About Washington Hospital Center
Washington Hospital Center is a not-for-profit 926-bed acute care teaching and research hospital based in Northwest Washington, D.C. It is the largest private hospital in the nation’s capital and among the 25 largest hospitals in the United States. The Hospital Center is the flagship facility for the MedStar Health system. It consistently ranks among the nation’s top hospitals as measured by entities such as U.S.News & World Report, Money, Consumer Checkbook and Solucient. The Washington Heart program is a national leader in the research, diagnosis and treatment of cardiovascular disease; its angioplasty lab is recognized by the DuPont Foundation as the busiest in the nation. Washington Hospital Center’s neurosciences program offers the full range of surgical and minimally invasive treatment and operates the only JCAHO-accredited Primary Stroke Center in the District. The Washington Cancer Institute provides the latest in cancer treatment and therapies and access to cutting-edge clinical trials. The Hospital Center is also home to MedSTAR, one of the country’s top shock-trauma treatment and transport facilities and the region’s adult Burn Center.

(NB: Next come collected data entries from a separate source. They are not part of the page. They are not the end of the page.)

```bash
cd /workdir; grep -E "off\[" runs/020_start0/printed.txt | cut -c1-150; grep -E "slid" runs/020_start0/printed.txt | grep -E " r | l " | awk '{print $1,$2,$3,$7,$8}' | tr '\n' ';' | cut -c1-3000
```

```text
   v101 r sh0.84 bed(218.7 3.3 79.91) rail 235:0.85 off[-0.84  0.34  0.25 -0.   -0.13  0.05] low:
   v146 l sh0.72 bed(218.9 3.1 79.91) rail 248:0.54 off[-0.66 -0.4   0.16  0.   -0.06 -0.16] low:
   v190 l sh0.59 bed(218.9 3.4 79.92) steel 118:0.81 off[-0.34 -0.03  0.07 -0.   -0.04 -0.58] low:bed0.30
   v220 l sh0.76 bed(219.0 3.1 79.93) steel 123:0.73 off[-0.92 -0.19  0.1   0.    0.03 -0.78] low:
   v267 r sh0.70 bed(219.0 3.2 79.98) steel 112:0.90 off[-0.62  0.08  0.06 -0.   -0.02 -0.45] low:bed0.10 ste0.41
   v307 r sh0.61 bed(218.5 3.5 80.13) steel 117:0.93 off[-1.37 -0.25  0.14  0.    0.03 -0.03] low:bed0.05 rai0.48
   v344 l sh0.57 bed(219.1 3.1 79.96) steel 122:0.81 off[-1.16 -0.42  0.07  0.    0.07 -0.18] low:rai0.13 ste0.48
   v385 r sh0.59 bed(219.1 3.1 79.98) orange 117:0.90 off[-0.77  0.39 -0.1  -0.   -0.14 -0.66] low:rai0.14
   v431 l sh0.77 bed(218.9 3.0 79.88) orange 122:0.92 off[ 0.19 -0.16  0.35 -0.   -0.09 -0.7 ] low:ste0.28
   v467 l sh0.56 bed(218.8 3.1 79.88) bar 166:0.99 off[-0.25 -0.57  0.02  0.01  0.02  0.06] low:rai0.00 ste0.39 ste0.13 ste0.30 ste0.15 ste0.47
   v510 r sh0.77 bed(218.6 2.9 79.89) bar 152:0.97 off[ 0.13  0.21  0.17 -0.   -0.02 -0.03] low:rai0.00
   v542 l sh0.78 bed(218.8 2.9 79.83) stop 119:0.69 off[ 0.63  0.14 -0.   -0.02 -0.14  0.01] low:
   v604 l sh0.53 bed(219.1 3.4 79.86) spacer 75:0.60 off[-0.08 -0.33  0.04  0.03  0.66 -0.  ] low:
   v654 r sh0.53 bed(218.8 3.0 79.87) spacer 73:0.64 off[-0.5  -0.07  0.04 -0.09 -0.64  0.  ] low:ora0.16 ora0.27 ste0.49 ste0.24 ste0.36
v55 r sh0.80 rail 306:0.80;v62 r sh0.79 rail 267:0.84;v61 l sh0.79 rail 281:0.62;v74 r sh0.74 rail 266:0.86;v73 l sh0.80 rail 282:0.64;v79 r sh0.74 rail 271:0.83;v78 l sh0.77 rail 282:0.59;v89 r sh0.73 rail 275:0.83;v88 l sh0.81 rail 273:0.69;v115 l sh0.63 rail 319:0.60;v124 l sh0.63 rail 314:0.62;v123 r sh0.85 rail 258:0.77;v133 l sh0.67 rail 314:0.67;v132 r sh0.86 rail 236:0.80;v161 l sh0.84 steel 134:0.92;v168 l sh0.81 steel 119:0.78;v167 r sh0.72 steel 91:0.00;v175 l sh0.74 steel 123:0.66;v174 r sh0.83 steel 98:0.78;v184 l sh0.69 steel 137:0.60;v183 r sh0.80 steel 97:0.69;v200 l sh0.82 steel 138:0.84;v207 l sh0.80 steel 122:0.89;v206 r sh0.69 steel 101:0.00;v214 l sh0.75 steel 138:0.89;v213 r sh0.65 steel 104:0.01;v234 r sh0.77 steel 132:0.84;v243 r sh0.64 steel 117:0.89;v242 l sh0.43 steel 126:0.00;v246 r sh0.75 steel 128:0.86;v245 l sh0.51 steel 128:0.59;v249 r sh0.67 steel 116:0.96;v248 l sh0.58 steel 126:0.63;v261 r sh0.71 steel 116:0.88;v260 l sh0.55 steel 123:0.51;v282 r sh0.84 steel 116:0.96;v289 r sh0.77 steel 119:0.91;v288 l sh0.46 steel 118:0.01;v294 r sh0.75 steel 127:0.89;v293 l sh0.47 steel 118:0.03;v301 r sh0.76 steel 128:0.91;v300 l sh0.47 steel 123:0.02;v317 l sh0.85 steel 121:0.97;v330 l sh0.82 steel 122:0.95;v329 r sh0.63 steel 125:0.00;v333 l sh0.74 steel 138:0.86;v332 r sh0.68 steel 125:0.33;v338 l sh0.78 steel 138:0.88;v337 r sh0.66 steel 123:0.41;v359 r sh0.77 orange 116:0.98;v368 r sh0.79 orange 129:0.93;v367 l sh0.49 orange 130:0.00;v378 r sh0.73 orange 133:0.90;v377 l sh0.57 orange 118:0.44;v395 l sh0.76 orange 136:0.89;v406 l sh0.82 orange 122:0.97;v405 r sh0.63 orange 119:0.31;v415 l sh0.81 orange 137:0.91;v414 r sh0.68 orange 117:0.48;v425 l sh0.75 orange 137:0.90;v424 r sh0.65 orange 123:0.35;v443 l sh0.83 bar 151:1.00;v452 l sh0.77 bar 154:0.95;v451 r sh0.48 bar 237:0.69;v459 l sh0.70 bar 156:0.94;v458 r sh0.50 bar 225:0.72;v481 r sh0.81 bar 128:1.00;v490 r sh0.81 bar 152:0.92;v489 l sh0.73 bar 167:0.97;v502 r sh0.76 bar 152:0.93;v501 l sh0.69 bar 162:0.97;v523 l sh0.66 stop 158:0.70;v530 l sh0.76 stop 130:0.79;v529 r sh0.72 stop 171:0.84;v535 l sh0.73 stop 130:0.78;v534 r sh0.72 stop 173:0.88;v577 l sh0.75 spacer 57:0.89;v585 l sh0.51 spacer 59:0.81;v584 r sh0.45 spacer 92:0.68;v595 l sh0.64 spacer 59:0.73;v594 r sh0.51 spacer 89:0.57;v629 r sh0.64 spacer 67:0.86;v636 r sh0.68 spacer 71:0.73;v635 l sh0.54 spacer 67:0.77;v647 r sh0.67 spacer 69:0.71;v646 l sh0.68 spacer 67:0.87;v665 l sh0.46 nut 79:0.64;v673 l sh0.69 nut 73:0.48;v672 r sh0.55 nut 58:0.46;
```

About the ER One Institute
The ER One Institute is part of Washington Hospital Center and MedStar Health and has a mission of improving the readiness of our nation’s hospitals and health care systems to respond to mass casualty incidents and high consequence events, by deploying innovative solutions that work in actual practice. The ER One Institute is committed to innovation and advanced technology applied to practice, research, training, and education in the service of improving the emergency readiness of our nation’s hospitals and health care systems. Because the ER One Institute is housed at the major receiving hospital in the National Capital Region, its work is grounded in daily hospital operations and it has direct access to clinical sites and healthcare personnel to implement and test its new solutions and technologies.